Enhancement of Zinc Ion Removal from Water by Physically Mixed Particles of Iron/Iron Sulfide

Abstract

Zinc (Zn) removal by physically mixed particles of zero-valent iron (Fe) and iron sulfide (FeS) was investigated as one technology for Zn removal from waste groundwater. The effects of the Fe/FeS mass ratio, including a single Fe and FeS particles, and pH on changes in the concentrations of Zn, Fe, and S were examined by a batch test and column tests, and the mechanism of Zn elimination was discussed. Among all the mixing fractions of Fe and FeS, Zn was eliminated most effectively by 3Fe/7FeS (mass ratio of Fe/FeS = 3/7). The Zn removal rate decreased in the order of 3Fe/7FeS, FeS, and Fe, whereas the Fe concentration decreased in the order of Fe, FeS, and 3Fe/7FeS. The S concentration of FeS was larger than that of 3Fe/7FeS. The Zn removal rate by physically mixed 3Fe/7FeS particles was enhanced by a local cell reaction between the Fe and FeS particles.
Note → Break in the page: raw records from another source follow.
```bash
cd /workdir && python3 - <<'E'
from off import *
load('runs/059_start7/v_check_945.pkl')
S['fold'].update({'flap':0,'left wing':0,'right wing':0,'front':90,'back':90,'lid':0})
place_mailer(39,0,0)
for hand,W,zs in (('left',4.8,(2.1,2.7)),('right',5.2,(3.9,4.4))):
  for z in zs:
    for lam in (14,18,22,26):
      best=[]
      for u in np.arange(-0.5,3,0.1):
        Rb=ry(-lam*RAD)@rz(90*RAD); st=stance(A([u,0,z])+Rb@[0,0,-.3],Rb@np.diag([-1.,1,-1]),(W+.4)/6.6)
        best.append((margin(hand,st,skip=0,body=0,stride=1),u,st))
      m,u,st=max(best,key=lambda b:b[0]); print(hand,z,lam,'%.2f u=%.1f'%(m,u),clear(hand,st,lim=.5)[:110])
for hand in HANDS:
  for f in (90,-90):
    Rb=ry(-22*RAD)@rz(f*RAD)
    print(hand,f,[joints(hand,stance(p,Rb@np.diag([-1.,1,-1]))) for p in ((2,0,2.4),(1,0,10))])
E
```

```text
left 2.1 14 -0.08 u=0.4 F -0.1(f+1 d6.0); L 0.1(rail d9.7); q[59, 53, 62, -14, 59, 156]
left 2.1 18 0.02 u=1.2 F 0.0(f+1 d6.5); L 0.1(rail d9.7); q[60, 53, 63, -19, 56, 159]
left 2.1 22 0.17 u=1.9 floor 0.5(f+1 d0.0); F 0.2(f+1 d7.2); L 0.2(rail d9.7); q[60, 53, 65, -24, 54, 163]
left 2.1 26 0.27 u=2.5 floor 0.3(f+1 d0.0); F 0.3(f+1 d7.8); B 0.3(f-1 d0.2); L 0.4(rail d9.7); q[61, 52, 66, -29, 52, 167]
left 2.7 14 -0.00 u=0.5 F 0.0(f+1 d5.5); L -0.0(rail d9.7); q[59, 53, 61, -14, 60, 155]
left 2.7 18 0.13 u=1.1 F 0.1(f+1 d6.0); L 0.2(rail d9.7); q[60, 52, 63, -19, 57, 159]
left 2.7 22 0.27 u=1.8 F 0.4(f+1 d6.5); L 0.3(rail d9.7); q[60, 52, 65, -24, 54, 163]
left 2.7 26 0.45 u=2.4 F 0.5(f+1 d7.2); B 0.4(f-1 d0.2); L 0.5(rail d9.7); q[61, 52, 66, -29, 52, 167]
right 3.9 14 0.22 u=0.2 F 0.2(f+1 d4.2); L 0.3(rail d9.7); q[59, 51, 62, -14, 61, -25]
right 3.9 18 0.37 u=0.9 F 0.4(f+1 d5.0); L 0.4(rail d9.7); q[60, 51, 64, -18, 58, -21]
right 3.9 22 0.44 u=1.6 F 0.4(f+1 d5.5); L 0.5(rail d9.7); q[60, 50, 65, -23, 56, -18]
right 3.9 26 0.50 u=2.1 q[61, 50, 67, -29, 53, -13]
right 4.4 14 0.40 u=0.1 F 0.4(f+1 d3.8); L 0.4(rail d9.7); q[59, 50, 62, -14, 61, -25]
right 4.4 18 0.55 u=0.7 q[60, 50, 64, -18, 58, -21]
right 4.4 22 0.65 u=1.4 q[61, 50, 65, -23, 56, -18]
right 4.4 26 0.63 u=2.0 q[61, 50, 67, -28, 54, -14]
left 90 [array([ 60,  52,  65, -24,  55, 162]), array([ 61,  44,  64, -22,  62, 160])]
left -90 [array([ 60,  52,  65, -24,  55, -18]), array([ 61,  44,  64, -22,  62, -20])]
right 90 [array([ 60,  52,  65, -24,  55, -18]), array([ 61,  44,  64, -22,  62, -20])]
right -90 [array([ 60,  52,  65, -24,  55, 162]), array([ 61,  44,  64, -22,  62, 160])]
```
The electrons caused by Fe corrosion moved to the FeS surface and reduced the dissolved oxygen in the solution. Zn2+, Fe2+, and OH− ions in the solution were then coprecipitated on the particles as ZnFe2(OH)6 and oxidized to ZnFe2O4. Moreover, Zn2+ was sulfurized as ZnS by both the Fe/FeS mixture and the simple FeS particles. The Zn removal rate increased with increasing pH in the range from pH 3 to 7. From a kinetic analysis of Zn removal, the rate constant of anode (Fe)/cathode (FeS) reaction was almost the same as that of ZnS formation and slightly larger than that of Fe alone.